Dobbiamo ripensare strategie e mercati di riferimento per il Made in Italy, puntando sulla diversificazione. Bisognerà guardare con maggiore interesse ai Paesi dell’Africa con il Piano Mattei, ma anche all’America Latina, all’Asia e all’India, uscendo dai mercati “domestici” europei. Nei Paesi emergenti c’è una popolazione in crescita e giovane. Ci sono spazi e nuove opportunità di mercato per i nostri prodotti e ciò lo si potrà fare attraverso la rete delle Camere di Commercio.
Pertanto, anche nella veste di rappresentante di Venicepromex e di Assocamerestero ho intrapreso recentemente delle missioni all’estero in America Latina e Centro America incontrando ambasciatori, consoli e rappresentanti del mondo economico per creare nuove opportunità di business per le nostre aziende.

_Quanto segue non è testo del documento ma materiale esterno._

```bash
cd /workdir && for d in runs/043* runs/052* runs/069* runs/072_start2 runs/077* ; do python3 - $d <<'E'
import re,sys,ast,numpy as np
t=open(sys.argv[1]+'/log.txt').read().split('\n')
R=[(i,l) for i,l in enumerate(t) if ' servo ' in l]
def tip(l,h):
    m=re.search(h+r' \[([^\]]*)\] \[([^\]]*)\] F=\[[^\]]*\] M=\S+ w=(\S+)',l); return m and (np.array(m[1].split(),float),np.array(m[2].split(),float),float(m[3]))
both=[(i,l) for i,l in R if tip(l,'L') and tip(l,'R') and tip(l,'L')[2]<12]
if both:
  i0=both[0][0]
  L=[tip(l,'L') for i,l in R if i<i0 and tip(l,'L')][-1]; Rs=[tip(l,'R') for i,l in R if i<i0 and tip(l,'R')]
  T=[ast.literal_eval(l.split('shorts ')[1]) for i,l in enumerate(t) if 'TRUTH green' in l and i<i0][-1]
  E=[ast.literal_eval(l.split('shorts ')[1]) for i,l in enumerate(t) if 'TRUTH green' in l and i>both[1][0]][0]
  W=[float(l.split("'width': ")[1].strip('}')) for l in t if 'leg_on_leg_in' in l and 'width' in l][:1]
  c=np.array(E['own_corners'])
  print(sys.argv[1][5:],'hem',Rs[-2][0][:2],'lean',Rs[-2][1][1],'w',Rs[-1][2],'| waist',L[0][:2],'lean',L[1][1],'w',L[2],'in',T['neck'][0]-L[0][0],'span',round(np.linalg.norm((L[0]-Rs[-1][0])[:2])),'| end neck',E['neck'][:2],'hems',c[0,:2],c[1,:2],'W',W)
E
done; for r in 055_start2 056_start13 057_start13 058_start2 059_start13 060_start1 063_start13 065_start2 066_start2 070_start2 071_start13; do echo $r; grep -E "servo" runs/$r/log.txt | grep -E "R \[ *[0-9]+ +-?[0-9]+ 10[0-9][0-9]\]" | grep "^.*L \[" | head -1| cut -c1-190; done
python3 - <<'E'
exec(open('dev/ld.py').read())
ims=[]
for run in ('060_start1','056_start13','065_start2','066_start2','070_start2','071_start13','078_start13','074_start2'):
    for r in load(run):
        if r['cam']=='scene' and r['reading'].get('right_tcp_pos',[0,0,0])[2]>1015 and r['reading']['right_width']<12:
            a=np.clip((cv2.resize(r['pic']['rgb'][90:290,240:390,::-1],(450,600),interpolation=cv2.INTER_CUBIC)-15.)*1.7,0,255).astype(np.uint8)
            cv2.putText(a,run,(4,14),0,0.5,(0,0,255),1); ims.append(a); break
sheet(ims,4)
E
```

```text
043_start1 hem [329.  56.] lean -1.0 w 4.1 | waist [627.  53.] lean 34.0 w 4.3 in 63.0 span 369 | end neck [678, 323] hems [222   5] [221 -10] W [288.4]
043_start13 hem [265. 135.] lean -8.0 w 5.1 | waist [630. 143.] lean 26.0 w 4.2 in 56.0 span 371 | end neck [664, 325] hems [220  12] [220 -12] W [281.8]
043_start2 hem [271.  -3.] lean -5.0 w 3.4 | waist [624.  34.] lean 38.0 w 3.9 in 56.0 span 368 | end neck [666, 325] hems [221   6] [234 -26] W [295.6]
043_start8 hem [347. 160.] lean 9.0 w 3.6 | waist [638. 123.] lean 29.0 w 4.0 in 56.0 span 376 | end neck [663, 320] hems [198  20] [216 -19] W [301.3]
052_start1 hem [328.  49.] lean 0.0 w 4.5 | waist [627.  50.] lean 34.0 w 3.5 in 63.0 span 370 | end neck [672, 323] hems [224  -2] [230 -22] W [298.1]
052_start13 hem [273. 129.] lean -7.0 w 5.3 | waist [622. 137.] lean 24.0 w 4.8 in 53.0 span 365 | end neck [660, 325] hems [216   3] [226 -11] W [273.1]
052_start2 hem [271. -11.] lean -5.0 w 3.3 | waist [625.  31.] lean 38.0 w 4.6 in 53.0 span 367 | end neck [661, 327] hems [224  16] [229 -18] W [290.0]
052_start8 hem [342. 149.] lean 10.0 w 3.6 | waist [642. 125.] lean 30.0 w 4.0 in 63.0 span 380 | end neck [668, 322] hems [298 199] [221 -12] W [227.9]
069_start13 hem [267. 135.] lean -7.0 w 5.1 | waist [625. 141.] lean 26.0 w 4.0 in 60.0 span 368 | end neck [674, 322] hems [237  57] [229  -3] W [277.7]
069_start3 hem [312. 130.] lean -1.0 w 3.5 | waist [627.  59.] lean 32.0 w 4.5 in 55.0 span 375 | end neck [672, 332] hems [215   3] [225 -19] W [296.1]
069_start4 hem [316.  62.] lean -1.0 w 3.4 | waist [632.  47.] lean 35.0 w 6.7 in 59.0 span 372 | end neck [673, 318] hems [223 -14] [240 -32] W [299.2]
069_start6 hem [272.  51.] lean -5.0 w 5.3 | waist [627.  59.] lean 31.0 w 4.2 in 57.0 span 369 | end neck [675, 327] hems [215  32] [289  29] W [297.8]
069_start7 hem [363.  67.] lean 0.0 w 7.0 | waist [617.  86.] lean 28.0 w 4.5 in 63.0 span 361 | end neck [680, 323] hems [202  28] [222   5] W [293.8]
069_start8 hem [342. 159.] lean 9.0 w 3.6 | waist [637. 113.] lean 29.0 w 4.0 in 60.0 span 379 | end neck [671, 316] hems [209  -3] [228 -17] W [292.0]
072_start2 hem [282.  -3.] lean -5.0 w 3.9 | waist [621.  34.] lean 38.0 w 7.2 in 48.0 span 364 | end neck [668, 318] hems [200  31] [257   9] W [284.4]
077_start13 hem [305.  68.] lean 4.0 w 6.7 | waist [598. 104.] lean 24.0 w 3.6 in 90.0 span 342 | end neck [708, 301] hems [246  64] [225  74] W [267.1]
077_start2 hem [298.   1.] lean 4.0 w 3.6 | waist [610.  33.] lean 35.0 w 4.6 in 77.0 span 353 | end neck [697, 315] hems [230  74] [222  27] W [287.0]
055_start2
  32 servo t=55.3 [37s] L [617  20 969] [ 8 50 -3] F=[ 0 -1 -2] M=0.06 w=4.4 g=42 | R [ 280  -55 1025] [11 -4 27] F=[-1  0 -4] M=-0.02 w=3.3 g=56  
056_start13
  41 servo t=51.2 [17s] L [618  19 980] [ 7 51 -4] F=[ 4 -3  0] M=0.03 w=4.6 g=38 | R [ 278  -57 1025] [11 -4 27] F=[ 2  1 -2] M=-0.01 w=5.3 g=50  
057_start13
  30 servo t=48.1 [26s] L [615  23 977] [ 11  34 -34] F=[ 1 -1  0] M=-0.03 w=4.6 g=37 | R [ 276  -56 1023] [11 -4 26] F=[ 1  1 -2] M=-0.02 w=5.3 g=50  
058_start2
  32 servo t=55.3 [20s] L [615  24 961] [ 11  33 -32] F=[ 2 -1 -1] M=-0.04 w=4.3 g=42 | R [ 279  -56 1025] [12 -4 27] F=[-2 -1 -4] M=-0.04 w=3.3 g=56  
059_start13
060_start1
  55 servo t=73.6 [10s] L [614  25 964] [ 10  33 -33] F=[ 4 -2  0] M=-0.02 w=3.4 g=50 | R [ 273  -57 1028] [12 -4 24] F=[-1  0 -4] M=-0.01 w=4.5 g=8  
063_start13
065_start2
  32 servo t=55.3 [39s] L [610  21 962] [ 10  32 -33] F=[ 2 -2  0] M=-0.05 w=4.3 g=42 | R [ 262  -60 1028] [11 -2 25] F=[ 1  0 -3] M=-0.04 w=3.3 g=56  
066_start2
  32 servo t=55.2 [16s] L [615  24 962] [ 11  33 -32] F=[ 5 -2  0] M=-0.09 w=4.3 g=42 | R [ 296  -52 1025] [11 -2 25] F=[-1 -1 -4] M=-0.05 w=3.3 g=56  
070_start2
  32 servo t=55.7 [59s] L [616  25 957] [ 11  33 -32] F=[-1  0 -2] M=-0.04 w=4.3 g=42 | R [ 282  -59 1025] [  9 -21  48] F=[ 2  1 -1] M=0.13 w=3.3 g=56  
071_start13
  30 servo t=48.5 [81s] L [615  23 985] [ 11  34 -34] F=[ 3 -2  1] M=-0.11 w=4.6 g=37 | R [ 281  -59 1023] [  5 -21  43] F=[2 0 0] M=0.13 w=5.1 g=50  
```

Già abbiamo iniziato a operare su queste strade anche come Camera di Commercio di Treviso-Belluno/Dolomiti. Infatti, stiamo pianificando l’incontro del Foro PYMES (evento di dialogo Italo – Latinoamericano su politiche pubbliche, opportunità di business e le collaborazioni tecnologiche, focalizzato sulle micro, piccole e medie imprese e sullo sviluppo territoriale sostenibile) che si svolgerà ad ottobre. Sarà un’occasione unica per le imprese e gli operatori economici italiani con incontri B2B e B2C e con visite aziendali che si terrà nella prestigiosa sede di Castelbrando a Cison di Valmarino. Invito sin da ora le aziende interessate ad approfittare di questa grande opportunità.

E.C.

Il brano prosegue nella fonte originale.